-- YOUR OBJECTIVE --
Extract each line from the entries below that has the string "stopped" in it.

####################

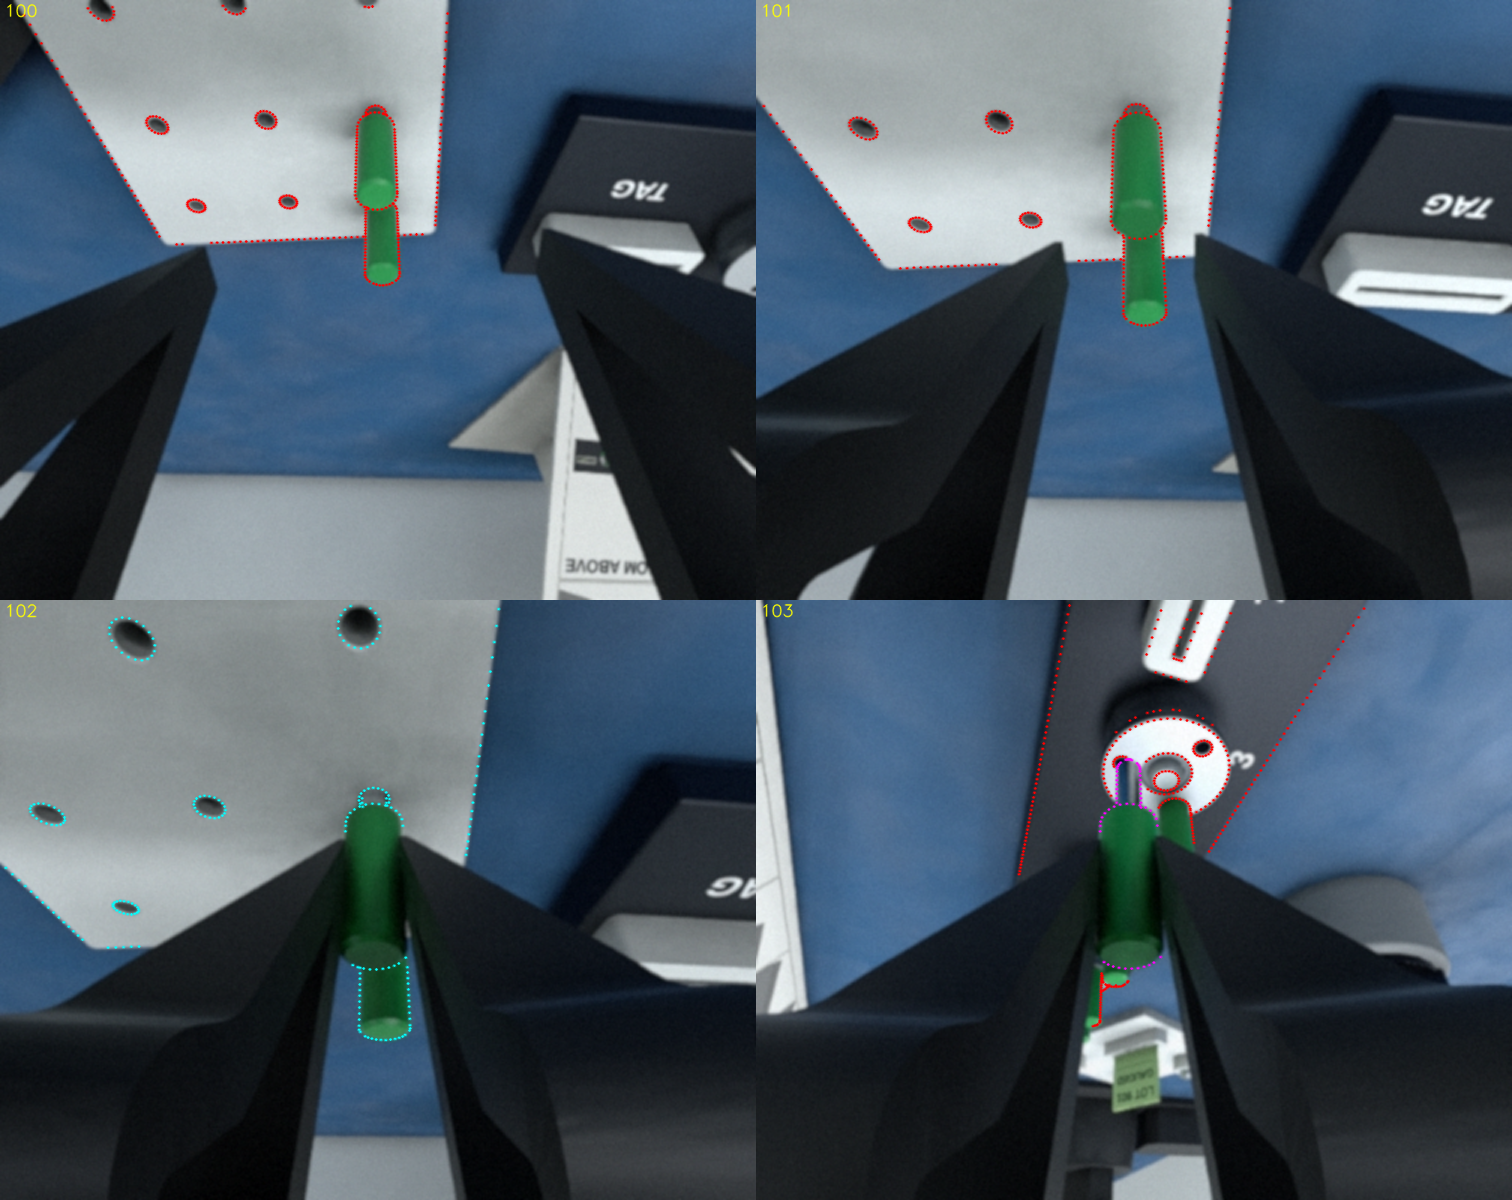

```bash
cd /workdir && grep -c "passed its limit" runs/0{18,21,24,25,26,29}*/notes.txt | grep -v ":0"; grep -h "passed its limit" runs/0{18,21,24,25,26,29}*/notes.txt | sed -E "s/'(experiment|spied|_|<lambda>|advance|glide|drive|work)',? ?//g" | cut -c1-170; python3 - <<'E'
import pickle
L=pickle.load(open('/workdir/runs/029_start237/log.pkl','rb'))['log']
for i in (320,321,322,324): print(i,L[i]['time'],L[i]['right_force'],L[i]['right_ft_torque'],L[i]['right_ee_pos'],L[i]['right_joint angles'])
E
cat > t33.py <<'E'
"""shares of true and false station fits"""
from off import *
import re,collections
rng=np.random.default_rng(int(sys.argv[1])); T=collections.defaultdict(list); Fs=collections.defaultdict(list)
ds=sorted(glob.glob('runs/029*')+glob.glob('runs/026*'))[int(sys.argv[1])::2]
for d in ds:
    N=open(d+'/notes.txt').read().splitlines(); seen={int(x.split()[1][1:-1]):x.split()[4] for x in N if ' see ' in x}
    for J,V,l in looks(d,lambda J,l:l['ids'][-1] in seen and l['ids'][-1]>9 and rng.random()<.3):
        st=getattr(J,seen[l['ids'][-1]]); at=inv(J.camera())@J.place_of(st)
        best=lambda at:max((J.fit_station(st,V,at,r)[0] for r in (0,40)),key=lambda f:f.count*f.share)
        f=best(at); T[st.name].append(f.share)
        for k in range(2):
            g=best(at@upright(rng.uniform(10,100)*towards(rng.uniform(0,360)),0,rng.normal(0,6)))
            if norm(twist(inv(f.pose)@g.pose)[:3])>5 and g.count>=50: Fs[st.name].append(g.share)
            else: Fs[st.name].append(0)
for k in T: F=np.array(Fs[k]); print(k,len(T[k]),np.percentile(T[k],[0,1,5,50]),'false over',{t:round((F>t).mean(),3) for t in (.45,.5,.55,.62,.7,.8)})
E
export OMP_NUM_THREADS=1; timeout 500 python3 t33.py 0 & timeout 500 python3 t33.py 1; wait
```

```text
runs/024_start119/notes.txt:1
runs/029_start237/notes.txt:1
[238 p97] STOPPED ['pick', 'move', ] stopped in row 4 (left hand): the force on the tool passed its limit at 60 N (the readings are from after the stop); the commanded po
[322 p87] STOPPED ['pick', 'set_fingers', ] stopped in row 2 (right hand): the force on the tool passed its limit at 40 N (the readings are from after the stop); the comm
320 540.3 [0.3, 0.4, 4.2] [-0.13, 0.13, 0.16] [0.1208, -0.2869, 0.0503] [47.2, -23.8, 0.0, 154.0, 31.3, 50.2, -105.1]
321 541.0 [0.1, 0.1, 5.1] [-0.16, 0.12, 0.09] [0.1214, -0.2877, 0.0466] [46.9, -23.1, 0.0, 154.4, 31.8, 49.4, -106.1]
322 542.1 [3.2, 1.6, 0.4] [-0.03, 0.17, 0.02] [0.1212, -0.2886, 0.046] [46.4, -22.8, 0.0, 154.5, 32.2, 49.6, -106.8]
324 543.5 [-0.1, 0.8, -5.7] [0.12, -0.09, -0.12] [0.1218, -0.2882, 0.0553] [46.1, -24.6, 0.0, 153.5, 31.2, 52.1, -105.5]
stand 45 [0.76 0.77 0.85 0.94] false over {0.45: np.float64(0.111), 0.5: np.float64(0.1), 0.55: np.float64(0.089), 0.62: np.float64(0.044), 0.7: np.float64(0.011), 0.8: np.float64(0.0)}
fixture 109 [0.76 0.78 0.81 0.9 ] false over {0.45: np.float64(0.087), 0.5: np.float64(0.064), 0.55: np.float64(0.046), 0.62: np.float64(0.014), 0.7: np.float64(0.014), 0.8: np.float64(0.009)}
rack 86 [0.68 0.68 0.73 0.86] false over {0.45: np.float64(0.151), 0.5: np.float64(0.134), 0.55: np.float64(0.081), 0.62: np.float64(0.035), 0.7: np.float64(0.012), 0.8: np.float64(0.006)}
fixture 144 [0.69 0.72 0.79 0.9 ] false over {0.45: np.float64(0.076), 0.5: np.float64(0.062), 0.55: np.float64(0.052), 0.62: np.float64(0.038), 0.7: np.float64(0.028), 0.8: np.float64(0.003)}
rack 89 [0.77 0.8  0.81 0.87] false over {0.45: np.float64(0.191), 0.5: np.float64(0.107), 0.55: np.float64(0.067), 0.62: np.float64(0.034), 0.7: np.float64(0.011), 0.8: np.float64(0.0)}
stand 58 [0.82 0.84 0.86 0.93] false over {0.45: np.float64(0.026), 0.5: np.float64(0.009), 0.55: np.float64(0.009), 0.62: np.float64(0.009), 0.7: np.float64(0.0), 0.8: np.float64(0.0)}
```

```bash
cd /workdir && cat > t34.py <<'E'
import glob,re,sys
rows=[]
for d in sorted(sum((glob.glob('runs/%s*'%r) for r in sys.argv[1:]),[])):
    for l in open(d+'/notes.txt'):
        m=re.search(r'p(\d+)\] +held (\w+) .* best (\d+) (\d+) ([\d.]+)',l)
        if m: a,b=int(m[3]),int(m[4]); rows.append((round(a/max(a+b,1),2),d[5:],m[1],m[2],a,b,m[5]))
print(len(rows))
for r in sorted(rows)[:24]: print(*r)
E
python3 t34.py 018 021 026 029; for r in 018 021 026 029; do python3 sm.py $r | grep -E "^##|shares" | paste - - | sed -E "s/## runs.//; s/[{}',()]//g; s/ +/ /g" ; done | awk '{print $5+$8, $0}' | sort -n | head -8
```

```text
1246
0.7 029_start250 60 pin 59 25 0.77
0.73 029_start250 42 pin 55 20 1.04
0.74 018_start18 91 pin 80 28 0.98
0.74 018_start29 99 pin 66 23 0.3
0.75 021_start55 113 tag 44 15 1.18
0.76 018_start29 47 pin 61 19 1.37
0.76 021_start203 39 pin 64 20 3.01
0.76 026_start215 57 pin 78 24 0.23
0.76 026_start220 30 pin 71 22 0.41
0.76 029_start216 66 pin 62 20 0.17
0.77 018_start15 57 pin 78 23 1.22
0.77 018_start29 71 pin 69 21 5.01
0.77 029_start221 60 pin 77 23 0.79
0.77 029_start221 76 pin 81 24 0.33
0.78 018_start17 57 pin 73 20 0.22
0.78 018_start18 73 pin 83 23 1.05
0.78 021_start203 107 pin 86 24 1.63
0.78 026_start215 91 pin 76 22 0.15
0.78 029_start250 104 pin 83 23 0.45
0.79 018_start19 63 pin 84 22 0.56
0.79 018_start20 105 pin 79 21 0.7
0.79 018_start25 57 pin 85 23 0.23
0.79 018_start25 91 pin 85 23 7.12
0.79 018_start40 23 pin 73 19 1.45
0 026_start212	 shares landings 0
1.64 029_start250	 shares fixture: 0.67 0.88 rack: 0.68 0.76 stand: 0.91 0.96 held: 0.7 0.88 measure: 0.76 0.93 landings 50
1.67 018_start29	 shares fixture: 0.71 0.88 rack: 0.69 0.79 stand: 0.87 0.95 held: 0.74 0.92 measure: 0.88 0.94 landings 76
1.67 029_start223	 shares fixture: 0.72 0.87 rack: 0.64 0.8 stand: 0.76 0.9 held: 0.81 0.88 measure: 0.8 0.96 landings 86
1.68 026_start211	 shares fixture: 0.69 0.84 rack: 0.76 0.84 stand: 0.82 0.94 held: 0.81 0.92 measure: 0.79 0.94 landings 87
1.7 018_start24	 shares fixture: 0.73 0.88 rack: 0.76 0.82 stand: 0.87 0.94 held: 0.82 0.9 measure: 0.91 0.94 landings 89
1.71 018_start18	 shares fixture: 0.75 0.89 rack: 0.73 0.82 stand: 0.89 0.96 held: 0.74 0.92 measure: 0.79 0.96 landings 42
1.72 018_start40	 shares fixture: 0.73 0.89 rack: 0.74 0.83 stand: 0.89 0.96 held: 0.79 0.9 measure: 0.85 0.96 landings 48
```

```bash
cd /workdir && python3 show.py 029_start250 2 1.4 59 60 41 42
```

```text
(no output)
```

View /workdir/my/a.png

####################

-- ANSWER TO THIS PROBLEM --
[238 p97] STOPPED ['pick', 'move', ] stopped in row 4 (left hand): the force on the tool passed its limit at 60 N (the readings are from after the stop); the commanded po
[322 p87] STOPPED ['pick', 'set_fingers', ] stopped in row 2 (right hand): the force on the tool passed its limit at 40 N (the readings are from after the stop); the comm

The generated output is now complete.